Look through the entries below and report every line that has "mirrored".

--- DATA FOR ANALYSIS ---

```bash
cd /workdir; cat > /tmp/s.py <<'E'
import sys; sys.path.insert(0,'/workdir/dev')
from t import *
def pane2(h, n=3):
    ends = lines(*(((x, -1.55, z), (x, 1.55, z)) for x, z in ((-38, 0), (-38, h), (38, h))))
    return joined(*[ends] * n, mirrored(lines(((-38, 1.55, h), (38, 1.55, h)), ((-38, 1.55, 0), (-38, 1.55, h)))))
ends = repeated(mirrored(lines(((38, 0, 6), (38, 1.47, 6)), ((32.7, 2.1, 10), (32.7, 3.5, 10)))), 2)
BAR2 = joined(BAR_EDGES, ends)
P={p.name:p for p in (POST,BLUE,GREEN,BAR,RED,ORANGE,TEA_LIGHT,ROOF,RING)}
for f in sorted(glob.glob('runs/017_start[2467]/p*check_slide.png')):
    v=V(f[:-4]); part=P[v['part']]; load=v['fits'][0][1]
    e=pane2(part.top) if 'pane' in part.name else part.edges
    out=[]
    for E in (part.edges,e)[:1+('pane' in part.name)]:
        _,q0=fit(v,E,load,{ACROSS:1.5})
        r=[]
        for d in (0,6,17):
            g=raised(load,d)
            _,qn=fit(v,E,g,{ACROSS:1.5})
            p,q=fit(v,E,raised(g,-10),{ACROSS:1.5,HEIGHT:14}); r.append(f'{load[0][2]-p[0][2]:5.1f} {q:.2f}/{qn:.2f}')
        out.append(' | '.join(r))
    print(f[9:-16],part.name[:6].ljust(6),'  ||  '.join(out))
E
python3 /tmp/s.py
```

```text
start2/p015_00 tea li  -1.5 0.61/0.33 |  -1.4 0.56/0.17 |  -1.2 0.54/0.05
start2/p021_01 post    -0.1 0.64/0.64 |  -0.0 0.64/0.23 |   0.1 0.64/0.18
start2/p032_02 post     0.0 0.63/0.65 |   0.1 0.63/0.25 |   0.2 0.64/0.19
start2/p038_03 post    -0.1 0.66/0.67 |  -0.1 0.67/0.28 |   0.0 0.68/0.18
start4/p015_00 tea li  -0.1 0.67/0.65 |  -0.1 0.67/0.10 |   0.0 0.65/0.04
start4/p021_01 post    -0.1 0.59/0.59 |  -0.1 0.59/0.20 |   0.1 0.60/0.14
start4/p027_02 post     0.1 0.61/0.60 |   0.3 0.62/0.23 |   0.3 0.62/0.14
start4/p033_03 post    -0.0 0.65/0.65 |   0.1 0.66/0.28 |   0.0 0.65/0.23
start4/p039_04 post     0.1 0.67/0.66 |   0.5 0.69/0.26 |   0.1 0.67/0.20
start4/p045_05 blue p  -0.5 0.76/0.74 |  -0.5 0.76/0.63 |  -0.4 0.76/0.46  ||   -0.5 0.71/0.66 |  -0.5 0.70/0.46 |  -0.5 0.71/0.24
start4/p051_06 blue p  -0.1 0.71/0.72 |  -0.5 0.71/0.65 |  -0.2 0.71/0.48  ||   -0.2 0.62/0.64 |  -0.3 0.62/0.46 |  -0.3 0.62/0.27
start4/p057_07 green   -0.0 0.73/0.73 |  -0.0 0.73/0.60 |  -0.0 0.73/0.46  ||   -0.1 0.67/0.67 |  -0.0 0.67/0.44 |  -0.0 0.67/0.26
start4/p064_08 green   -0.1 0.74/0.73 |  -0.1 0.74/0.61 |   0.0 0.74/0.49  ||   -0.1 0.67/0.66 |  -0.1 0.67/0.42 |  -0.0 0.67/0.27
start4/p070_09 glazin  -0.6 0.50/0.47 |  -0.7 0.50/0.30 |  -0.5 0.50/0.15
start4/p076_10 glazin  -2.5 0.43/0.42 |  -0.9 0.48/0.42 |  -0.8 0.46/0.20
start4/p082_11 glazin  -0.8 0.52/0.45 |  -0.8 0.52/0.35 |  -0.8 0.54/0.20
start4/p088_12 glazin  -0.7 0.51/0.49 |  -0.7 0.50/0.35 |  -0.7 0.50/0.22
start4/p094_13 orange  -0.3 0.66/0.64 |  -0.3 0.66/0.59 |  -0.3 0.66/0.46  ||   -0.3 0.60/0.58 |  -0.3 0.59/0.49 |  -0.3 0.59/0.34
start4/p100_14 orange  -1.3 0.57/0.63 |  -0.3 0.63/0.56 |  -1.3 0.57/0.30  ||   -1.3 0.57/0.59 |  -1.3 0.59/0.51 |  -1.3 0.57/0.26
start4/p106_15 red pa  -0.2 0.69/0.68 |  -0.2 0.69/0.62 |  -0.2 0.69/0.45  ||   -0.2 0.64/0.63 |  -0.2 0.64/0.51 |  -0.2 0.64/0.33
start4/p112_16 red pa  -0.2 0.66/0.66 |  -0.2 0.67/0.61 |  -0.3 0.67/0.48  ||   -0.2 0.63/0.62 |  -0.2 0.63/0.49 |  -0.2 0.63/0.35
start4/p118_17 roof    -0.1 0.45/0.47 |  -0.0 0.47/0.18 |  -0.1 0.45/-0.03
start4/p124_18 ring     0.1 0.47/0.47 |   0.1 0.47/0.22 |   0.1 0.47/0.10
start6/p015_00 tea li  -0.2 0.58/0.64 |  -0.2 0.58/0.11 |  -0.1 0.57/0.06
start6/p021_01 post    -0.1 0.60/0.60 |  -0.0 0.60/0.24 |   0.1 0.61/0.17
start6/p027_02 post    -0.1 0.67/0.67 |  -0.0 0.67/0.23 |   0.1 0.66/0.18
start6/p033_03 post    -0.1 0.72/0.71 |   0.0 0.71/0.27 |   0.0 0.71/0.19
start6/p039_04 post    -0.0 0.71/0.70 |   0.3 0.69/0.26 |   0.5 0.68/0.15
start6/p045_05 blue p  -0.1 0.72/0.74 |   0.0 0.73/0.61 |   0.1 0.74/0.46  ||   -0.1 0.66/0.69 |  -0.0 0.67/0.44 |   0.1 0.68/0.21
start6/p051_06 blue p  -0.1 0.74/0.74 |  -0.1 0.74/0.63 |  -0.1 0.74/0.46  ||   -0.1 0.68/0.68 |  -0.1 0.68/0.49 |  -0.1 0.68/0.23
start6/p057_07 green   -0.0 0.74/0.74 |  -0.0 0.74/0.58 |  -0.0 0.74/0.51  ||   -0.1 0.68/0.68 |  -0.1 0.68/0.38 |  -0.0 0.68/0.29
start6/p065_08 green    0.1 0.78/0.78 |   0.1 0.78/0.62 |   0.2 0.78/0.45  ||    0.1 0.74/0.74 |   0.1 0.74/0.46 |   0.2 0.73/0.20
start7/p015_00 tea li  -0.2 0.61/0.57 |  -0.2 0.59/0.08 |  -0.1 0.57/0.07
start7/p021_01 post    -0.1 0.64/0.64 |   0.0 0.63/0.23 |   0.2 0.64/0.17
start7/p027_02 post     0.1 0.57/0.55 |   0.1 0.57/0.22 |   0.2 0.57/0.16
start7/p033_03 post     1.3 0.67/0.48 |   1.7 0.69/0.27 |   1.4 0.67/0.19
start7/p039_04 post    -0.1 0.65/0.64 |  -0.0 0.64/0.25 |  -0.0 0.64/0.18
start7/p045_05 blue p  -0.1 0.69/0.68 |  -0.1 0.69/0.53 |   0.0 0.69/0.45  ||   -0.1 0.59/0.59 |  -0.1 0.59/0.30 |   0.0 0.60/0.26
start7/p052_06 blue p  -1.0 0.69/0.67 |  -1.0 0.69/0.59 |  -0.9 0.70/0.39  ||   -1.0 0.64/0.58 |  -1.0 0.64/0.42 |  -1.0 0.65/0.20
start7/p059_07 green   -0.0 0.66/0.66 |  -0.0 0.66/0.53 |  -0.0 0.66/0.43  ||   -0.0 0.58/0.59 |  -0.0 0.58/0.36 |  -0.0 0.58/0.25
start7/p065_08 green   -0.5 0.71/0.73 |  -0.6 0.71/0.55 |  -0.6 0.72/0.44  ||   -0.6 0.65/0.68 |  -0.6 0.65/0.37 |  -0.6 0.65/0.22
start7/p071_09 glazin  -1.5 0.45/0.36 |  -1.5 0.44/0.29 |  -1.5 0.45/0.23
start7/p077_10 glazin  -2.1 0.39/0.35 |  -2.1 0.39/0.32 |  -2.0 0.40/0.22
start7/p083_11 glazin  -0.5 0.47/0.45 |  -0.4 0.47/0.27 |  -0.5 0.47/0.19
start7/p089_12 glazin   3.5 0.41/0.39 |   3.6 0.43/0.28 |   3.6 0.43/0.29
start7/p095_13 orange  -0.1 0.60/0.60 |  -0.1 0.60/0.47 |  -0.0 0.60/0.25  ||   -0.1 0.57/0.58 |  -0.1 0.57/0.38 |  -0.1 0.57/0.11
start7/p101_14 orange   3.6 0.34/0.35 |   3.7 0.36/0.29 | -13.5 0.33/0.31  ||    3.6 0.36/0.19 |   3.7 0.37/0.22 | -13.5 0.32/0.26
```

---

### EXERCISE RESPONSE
    return joined(*[ends] * n, mirrored(lines(((-38, 1.55, h), (38, 1.55, h)), ((-38, 1.55, 0), (-38, 1.55, h)))))
ends = repeated(mirrored(lines(((38, 0, 6), (38, 1.47, 6)), ((32.7, 2.1, 10), (32.7, 3.5, 10)))), 2)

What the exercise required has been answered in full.